Lattice Quantum Chromodynamics demystified
A table of the elementary particles

Hello everyone. It’s been a while since my previous post since PRACE SoHPC kept me busy! Before introducing my project to you, I would like to explain some basic concepts to clarify in advance some ambiguous scientific stuff you are going to come across by following my posts. So grab your favourite snack or beverage and let me talk about some cool physics concepts!

Particle Physics Basics

All the existent particles are divided into elementary particles and composite particles. The former ones are not comprised of other particles while the latter ones are. All charged particles are considered to have an antiparticle that has the same properties but an opposite charge. In order to classify the elementary particles based on their properties and introduce the rules of their interaction, we resolve to a theory called the Standard Model. This theory divides them into fermions and bosons depending on the particle property called spin. Fermions have a half-integer spin and obey the Pauli exclusion principle. In contrast, bosons have integer spin and don’t obey the Pauli exclusion principle.

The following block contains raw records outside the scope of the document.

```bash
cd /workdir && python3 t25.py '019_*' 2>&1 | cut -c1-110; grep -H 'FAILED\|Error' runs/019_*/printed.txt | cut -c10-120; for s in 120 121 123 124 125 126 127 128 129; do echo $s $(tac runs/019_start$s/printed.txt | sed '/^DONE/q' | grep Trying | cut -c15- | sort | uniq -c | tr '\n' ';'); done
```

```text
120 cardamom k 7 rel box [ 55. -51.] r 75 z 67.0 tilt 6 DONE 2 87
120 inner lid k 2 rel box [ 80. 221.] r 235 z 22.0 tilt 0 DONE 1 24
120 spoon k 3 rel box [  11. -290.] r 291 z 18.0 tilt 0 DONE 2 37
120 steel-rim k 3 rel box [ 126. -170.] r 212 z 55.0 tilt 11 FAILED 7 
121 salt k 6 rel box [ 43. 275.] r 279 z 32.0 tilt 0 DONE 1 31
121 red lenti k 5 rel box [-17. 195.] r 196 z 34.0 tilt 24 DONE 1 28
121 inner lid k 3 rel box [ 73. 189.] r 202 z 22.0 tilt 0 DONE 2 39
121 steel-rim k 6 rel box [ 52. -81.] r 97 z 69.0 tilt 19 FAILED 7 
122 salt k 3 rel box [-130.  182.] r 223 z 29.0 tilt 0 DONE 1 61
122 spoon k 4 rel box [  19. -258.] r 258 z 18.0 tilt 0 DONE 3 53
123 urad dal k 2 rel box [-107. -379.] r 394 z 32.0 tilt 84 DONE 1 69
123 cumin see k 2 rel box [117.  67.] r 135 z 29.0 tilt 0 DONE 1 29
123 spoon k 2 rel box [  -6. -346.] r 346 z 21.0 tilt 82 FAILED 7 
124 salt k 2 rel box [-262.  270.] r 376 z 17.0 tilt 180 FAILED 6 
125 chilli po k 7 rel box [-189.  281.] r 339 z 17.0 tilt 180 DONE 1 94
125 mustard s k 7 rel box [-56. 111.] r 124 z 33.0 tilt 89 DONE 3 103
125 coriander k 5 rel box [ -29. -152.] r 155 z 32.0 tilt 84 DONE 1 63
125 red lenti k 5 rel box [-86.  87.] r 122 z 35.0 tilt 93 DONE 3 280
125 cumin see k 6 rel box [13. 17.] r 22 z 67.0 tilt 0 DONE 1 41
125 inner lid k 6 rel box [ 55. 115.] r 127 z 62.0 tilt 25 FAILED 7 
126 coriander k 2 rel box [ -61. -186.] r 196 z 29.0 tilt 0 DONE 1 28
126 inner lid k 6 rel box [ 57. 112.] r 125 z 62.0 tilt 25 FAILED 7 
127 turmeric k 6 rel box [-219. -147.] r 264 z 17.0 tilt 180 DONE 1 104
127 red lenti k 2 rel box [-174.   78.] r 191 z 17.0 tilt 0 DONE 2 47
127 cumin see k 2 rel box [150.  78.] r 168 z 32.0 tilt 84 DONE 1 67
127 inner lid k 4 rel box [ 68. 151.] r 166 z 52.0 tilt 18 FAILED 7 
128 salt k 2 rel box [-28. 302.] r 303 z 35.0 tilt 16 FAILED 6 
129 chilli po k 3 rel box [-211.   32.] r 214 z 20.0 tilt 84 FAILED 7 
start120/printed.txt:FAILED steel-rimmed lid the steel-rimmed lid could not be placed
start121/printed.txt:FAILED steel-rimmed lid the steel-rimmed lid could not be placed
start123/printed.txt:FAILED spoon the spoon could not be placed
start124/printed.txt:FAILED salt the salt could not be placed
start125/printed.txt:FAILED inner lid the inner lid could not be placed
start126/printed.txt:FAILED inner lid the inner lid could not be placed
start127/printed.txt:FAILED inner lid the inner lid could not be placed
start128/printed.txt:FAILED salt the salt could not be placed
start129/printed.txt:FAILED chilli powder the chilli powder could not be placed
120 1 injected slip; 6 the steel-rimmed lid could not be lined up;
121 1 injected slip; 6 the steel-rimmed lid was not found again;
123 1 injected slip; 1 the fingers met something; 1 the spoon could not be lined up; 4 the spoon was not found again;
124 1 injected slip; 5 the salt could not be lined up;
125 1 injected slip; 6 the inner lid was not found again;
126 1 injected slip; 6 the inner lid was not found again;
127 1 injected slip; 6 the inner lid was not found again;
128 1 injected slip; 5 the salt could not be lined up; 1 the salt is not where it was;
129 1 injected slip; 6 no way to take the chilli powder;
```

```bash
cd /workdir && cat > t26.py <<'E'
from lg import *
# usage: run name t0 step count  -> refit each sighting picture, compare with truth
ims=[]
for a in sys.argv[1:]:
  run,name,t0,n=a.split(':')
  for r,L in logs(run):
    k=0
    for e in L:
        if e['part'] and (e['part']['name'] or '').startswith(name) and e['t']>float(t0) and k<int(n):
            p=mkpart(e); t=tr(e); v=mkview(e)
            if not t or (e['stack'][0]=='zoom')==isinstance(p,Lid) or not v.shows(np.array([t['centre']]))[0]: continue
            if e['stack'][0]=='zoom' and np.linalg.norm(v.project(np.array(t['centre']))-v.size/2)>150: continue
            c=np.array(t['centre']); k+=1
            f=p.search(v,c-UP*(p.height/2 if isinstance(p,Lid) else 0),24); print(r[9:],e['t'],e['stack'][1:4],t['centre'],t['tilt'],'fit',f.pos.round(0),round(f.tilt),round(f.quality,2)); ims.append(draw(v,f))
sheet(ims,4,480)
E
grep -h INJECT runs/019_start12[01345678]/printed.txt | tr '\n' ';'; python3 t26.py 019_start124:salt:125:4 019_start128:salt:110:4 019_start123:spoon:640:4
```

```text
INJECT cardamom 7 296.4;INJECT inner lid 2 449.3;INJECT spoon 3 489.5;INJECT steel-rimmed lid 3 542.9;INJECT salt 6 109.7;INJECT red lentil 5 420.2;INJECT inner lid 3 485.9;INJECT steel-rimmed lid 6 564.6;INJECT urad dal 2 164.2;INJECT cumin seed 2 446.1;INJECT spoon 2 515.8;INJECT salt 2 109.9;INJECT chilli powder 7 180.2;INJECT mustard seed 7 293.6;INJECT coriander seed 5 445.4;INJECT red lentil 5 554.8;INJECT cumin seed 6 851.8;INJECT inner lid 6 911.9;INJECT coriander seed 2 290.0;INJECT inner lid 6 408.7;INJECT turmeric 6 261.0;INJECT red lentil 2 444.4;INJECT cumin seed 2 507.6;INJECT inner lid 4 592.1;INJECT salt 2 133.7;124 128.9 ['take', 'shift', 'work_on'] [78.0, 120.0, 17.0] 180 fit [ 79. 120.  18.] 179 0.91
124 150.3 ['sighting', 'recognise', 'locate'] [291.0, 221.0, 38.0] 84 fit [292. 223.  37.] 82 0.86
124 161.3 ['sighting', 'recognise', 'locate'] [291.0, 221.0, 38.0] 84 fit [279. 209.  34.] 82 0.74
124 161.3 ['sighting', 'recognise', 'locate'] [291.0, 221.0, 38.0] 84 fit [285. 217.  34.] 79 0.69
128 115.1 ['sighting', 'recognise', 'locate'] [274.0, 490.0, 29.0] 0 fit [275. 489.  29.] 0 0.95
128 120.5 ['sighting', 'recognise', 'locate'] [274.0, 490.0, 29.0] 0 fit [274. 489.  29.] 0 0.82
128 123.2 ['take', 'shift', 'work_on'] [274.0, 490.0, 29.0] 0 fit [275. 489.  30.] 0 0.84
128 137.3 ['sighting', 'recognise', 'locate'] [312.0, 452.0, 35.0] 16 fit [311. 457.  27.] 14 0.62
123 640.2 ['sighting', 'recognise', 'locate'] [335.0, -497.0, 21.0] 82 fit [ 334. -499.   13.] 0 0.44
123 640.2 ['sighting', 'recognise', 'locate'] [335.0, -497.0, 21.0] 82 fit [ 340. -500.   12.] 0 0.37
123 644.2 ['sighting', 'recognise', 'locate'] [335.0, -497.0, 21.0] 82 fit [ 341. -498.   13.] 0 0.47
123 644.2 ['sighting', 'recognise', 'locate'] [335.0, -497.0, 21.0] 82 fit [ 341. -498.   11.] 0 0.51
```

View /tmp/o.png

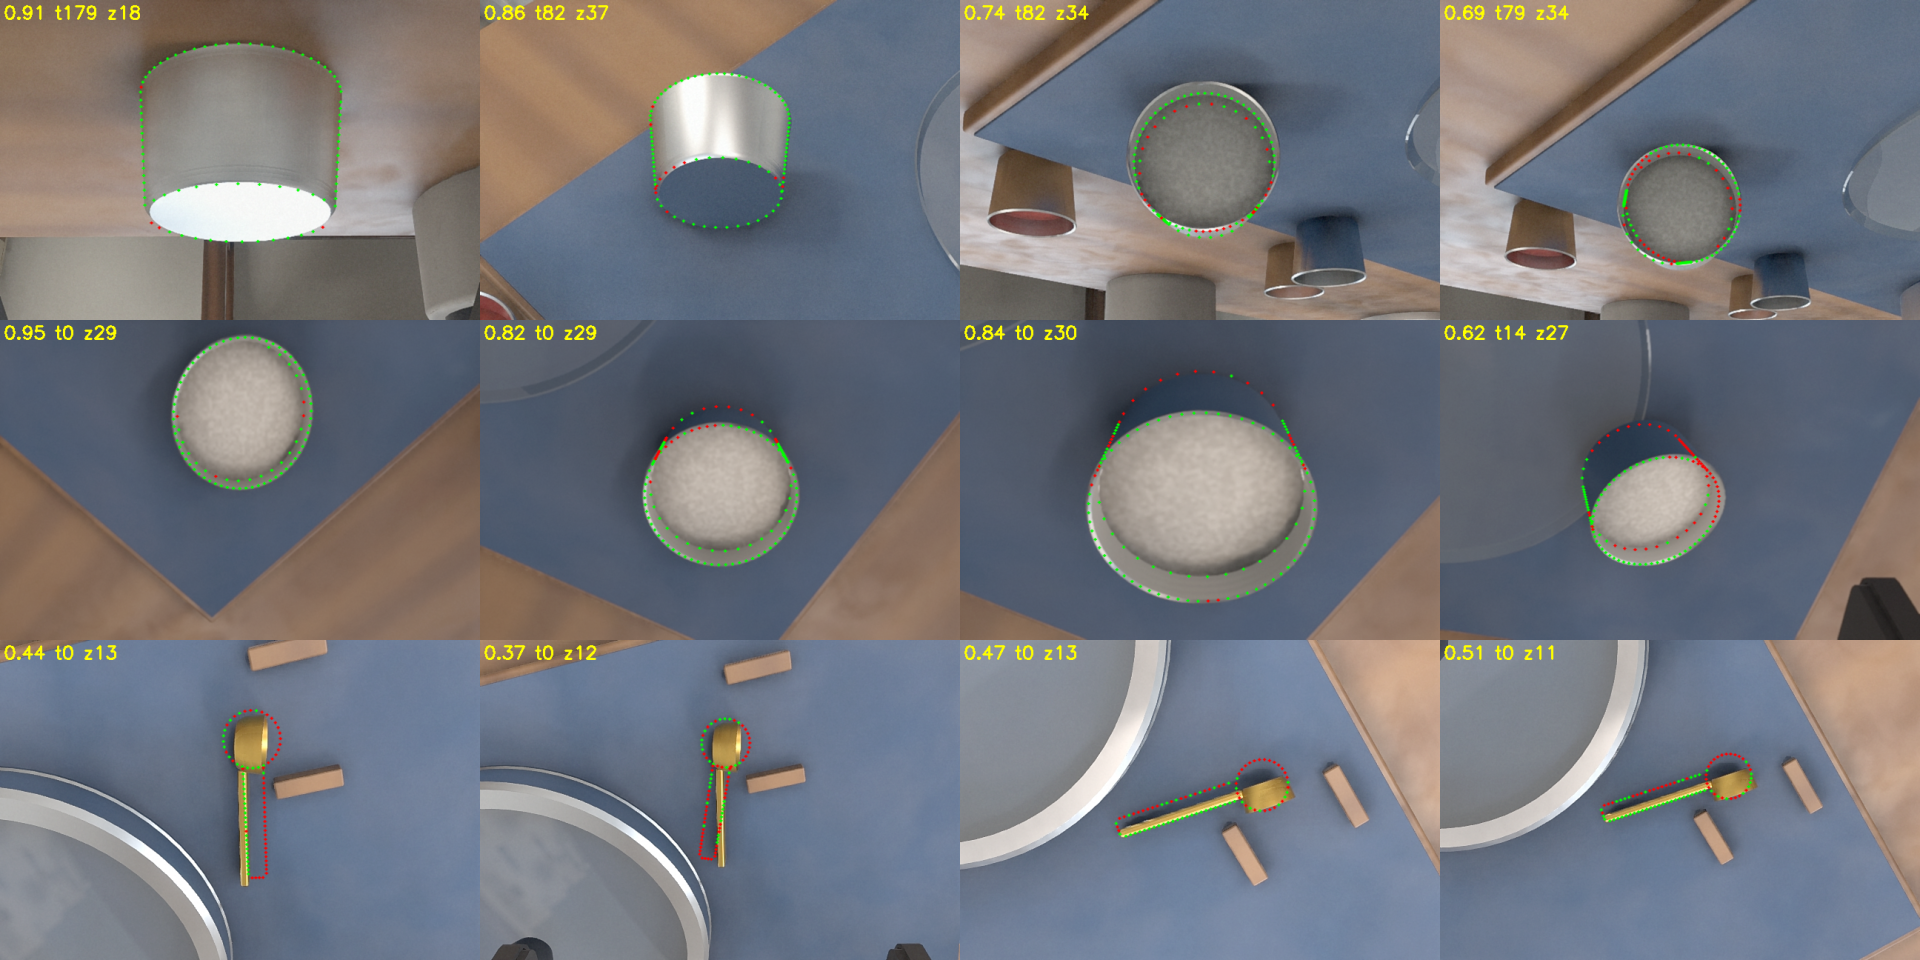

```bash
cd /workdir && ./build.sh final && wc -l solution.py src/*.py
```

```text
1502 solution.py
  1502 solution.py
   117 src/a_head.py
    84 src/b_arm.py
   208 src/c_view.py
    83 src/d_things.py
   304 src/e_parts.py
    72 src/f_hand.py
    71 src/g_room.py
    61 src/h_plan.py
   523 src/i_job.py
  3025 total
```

The bosons are what we call force mediators. This means, that every particle interaction can be viewed as an exchange of a boson. The only exception is the newly discovered Higgs boson whose field is associated with giving other particles their inertial mass. Other than that, the remaining bosons are the photon, the gluon, and the W & Z bosons which are the carriers of the electromagnetic, the strong, and the weak force respectively. Moreover, each of those forces has an associated charge which particles must have in order to participate in that interaction. Therefore, there is the electric charge for the electromagnetic force, the colour charge for the strong force, and the weak charge for the weak force. An interesting fact is that, unlike electrically neutral photons, gluons and W & Z bosons carry the charge corresponding to the force they mediate. As a result, they can interact with themselves.

The fermions are the particles responsible for making up the matter and are in turn separated into quarks and leptons. Their main difference is that quarks have colour charge while leptons do not. However, both of them come up in six flavors that can be categorised into three generations, where particles in different generations have similar properties but different masses. Specifically, the existent quarks are: down, up, strange, charm, bottom, and top. The existent leptons are: electron, muon, tau, electron neutrino, muon neutrino, and tau neutrino. All those particles except for the neutrinos have an electric charge.

Basic hadron categorisation

Since we got introduced to the elementary particles, we should also make a quick reference to the composite particles. Even though they consist of hadrons, atomic nuclei, atoms, and molecules, we will be mainly interested in hadrons since the rest are a combination of hadrons and elementary particles. Hadrons are made of quarks and are divided into baryons, which have an odd number of quarks(usually three quarks), and mesons, which are made of an even number of quarks(usually one quark and one antiquark) and are relatively unstable. Due to the spin resulting from their number of quarks, baryons are fermions while mesons are bosons. The most popular baryons are protons and neutrons whereas the most popular mesons are pions and kaons.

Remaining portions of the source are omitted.